When the bureaucrats slept !

While the book by former RBI Governor Duvvuri Subbarao (IAS 1972) is non-controversial, the forthcoming book by the last RBI Governor Urjit Patel (to be released after a month from now) is is eagerly awaited by financial and monetary economists across the world. By 2014 India’s Public Sector banks had been captured by some ‘unscrupulous racketeers’. This unprecedented capture of the public banking sector by these ‘tycoons who were running their empires on unpaid debts’ went unnoticed by the bureaucrats in the Ministry of Finance, the RBI, office of CAG, and in the Board of Directors of these banks. Patel's resignation came at a time when relations between the government and the RBI had soured, with the Ministry of Finance threatening to invoke a never-before used clause to give directions to the RBI. He was quickly replaced by Shaktikanta Das (IAS 1980).
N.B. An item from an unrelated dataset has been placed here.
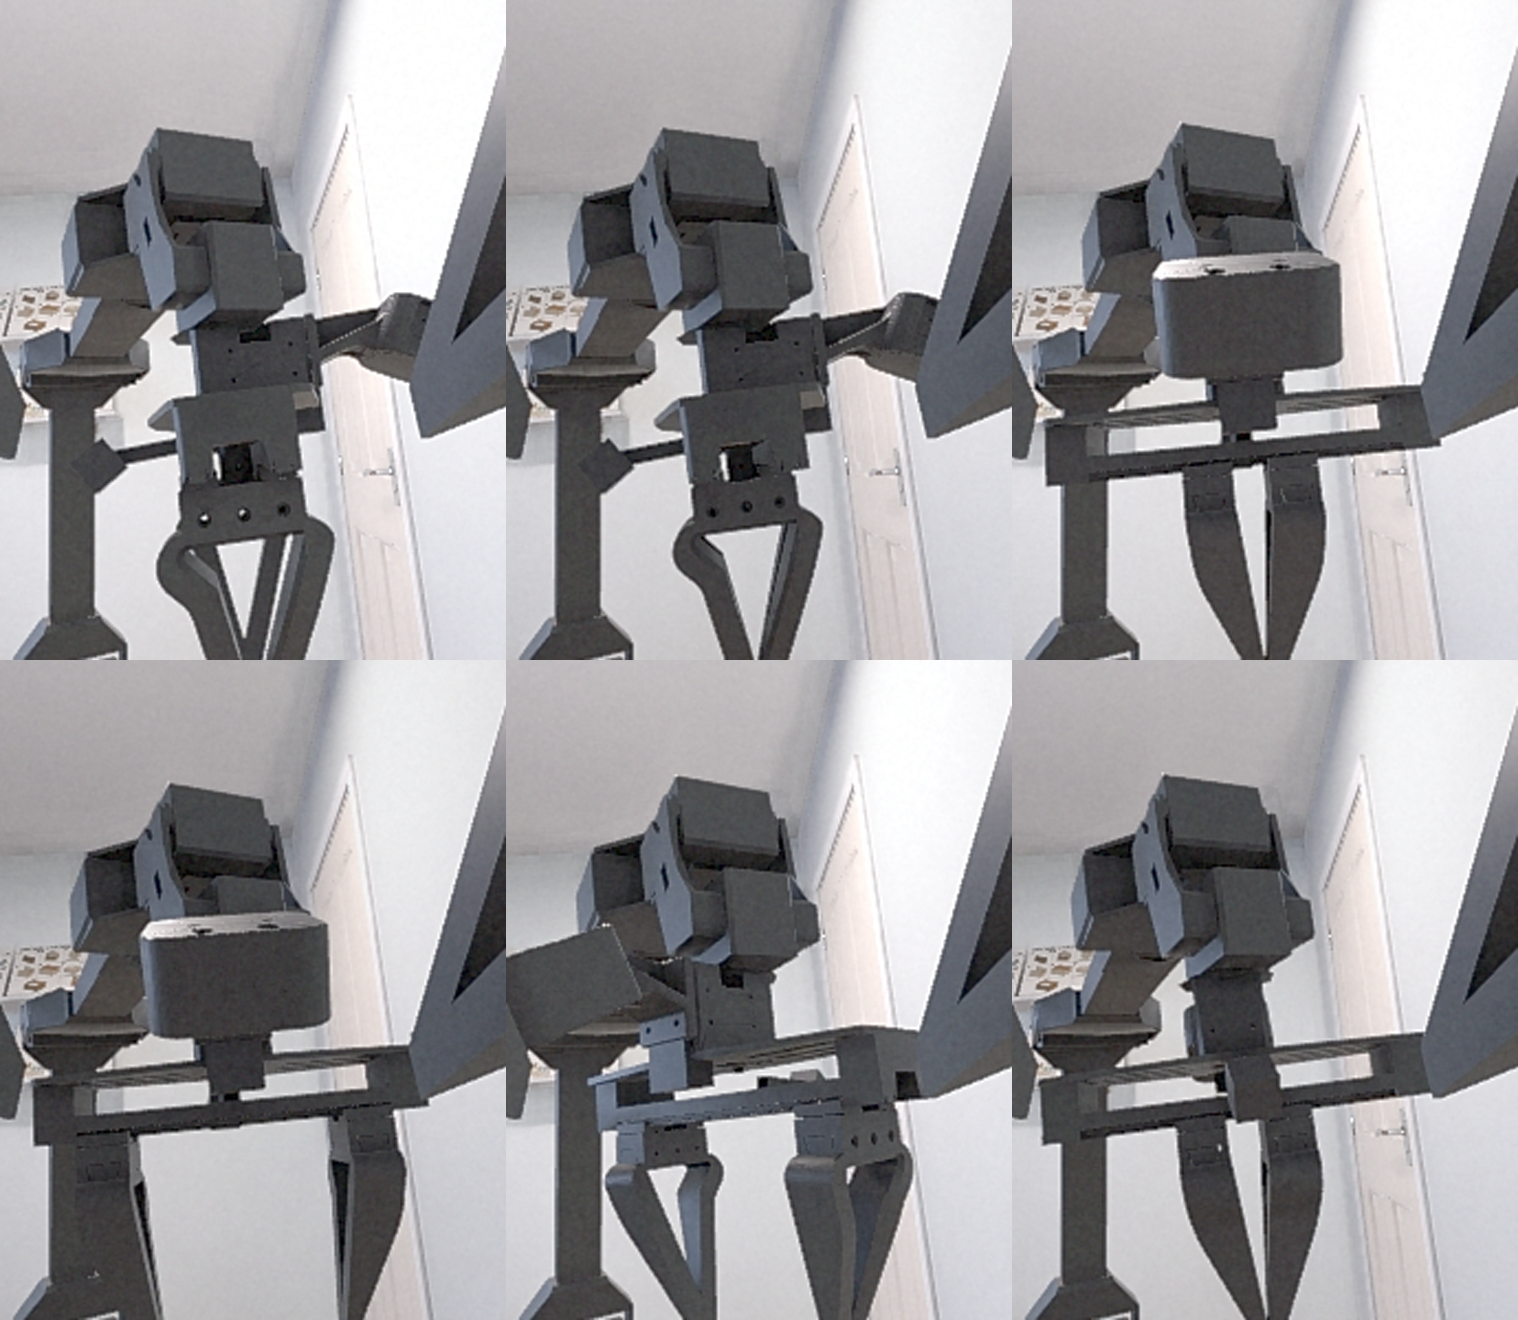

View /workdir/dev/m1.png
Patel made no public comments on Government policy either during or after his short tenure as Governor, RBI apparently saving his firepower for the book which while dealing with this ‘bad loan crisis’ in great detail is likely to be more focussed on the autonomy of the RBI. In our country, where the Government owns banks it ‘can use our deposits to lend and splurge for goals that may not always be economic in nature’. In his view, RBI should be free to 'manage money and regulate banks'. Recently Patel has taken over as (non-Executive) Chairperson of the Governing Body of National Institute of Public Finance and Policy - nominated to this post by the outgoing Chairperson Vijay Kelkar.